Scorching October puts 2023 on track to be hottest year in 125,000 years | Climate crisis news

Scientists say climate change is causing heatwaves across the planet, toppling previous records at an alarming pace.
European scientists say 2023 is on track to be the hottest year on record after temperatures rose across the planet in October.
October was 0.4 degrees Celsius (0.7 degrees Fahrenheit) hotter than the previous record for the month, set in 2019, the Copernicus Climate Change Service (C3S), the European Union’s climate watchdog, said on Wednesday.
“When we combine our data with the IPCC (Intergovernmental Panel on Climate Change), we can say that this is the warmest year in the last 125,000 years,” said Samantha Burgess, deputy director of C3S. The Copernicus data set dates back to 1940.
As the planet warms due to climate change, caused by greenhouse gas emissions from burning fossil fuels, previous records for extreme heat are being broken at a dizzying pace.
No corner of the planet was spared: A study published in September, which also broke previous records, found that 2022 brought the most intense heat wave on record to Antarctica, the coldest region in the world.
In August and September during the Southern Hemisphere’s winter and spring, South American countries such as Brazil, Argentina, Bolivia and Paraguay struggled to cope with boiling temperatures of more than 40 degrees Celsius, in a heatwave that scientists said was becoming 100 times more bearable. Because of climate change.
“The amount by which we break records is shocking,” Burgess said.
Extreme heat can have deadly effects, sapping the body’s energy, causing short-term dehydration and increasing the risk of health problems such as cardiovascular and respiratory diseases.
People belonging to poorer segments of society, especially those engaged in manual labor or working abroad, are particularly at risk.
“The heat is deadly, especially in the spring before people have acclimated to it,” Julie Arrighi, director of the non-profit Red Cross and Red Crescent Climate Center, said at the time of a heat wave in South America. “Temperatures above 40 degrees Celsius (104 Fahrenheit) “Early spring is incredibly extreme.”
Conditions caused by climate change also contributed to a record wildfire season in Canada in 2023, displacing thousands of people and burning more than 18.4 million hectares (45,467,390 acres) of land.

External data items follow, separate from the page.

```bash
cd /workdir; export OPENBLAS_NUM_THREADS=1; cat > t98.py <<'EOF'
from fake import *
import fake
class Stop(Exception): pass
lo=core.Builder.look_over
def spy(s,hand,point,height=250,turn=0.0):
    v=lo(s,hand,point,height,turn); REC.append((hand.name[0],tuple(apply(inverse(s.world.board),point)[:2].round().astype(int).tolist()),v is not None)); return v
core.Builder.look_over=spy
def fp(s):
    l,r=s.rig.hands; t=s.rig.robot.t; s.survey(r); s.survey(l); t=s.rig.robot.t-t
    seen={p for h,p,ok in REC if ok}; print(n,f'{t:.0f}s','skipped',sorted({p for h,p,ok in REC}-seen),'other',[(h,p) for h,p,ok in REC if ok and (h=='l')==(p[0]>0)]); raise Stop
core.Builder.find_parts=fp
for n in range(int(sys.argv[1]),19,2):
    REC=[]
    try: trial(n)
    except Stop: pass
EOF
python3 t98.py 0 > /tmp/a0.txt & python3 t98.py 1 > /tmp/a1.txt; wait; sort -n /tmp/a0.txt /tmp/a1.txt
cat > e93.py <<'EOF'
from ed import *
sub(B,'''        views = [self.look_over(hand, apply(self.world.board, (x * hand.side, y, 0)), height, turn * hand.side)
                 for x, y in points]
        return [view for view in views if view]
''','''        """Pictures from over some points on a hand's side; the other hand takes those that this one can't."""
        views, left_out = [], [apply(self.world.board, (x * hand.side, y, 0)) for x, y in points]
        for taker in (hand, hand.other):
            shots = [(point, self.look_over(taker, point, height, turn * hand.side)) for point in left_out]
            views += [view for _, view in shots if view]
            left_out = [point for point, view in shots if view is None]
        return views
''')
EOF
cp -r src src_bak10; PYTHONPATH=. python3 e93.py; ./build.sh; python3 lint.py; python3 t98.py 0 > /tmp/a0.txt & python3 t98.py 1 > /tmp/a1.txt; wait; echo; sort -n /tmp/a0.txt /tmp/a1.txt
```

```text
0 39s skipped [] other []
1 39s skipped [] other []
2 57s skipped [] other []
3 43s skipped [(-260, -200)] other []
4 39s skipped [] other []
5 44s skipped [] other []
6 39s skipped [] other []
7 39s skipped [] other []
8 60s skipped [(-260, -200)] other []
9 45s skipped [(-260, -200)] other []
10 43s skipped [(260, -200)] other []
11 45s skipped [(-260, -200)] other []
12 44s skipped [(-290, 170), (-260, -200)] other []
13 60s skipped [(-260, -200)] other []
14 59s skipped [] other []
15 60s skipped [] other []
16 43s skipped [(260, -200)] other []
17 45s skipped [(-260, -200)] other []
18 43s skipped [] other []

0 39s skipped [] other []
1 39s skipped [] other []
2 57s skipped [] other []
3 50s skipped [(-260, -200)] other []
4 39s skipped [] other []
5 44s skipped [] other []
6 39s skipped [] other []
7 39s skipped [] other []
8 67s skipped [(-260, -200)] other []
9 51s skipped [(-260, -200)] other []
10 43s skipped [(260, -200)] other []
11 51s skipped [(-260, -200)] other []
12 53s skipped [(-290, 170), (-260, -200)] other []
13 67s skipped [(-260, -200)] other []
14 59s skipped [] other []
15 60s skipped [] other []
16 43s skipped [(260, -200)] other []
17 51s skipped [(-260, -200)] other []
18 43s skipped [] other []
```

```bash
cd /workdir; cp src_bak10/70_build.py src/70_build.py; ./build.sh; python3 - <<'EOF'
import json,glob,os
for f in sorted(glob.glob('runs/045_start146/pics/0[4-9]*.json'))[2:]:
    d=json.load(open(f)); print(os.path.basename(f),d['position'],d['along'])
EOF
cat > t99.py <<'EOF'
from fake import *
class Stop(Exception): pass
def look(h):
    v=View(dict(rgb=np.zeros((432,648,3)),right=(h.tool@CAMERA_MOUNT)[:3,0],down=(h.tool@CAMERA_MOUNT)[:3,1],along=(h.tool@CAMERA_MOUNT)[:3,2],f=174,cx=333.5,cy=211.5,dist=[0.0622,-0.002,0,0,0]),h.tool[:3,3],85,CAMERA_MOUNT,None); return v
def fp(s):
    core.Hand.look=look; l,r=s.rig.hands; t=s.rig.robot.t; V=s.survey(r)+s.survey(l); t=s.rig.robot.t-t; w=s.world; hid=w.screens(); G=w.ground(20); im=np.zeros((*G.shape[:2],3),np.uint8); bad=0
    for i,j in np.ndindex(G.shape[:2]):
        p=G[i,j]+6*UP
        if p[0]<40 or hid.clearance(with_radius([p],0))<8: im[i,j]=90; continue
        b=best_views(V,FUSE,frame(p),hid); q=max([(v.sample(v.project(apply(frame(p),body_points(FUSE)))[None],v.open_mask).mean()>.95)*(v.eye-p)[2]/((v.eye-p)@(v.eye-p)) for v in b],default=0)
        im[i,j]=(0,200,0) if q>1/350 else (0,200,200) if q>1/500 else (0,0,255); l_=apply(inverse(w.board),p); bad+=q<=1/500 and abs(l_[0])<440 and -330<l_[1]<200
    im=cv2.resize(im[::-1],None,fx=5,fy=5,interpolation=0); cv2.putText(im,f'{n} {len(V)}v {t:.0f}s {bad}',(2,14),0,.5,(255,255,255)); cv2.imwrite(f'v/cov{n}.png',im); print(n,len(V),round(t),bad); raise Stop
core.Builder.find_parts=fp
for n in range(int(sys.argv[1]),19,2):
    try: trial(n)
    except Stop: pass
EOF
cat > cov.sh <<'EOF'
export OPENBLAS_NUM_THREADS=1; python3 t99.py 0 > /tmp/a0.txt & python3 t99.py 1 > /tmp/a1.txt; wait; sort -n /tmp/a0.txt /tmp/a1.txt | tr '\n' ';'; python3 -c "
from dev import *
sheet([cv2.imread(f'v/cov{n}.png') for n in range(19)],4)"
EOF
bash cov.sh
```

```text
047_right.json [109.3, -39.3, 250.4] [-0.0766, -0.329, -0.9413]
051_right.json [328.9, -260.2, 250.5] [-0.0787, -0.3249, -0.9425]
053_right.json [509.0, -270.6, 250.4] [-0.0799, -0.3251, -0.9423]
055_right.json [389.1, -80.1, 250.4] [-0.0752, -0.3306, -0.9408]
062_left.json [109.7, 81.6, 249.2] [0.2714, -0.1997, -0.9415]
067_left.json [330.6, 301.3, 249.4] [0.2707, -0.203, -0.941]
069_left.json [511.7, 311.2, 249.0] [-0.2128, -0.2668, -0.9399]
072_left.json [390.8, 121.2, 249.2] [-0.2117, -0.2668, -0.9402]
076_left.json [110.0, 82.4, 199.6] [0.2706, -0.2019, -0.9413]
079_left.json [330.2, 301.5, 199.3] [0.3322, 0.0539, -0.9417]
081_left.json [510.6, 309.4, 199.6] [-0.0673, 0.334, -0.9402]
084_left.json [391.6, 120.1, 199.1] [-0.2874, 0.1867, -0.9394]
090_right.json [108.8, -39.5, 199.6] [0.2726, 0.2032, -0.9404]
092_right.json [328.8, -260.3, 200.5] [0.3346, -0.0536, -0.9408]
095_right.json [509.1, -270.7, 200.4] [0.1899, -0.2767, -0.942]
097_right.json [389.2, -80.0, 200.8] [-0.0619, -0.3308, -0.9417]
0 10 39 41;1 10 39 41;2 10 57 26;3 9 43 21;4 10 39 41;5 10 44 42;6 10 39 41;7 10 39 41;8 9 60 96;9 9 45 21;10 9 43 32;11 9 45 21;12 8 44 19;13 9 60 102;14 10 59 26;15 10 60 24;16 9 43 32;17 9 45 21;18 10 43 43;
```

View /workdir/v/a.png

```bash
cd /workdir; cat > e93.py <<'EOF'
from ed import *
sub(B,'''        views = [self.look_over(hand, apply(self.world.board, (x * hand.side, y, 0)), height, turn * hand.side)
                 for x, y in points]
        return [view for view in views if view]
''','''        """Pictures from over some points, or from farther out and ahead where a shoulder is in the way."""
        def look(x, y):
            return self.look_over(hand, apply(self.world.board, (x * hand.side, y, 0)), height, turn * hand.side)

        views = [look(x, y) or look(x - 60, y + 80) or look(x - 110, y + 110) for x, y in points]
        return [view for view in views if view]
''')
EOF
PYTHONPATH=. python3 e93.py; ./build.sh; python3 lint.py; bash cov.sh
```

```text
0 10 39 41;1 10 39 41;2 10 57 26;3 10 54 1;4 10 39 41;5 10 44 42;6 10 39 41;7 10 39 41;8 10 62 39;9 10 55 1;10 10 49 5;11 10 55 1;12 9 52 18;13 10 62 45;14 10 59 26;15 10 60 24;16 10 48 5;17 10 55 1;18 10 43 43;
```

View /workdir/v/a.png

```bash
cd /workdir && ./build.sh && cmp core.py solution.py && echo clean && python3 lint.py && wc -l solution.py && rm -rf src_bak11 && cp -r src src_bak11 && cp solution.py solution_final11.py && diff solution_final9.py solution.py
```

This year, factors from climate change have combined with those from the El Niño weather phenomenon, during which warmer surface waters in the eastern Pacific Ocean cause extreme weather around the world. The current hottest year on record is 2016, another El Niño year.
The current El Niño weather pattern is expected to continue until at least April, the World Meteorological Organization said on Wednesday.
“This is a clear sign that we are entering a climate regime that will have a greater impact on more people,” said Peter Schlosser, vice president and vice dean of the Global Futures Laboratory at Arizona State University. It has nothing to do with Copernicus.
“We’d better take that warning we should have taken 50 or more years ago and draw the right conclusions.”
The European scientists’ findings were published three weeks before governments meet in Dubai for UN climate negotiations, known as COP28, where nearly 200 countries will negotiate what action to take on climate change.
A key issue at the UN Climate Change Conference (COP28) will be whether governments will agree for the first time to phase out the burning of carbon dioxide-emitting fossil fuels.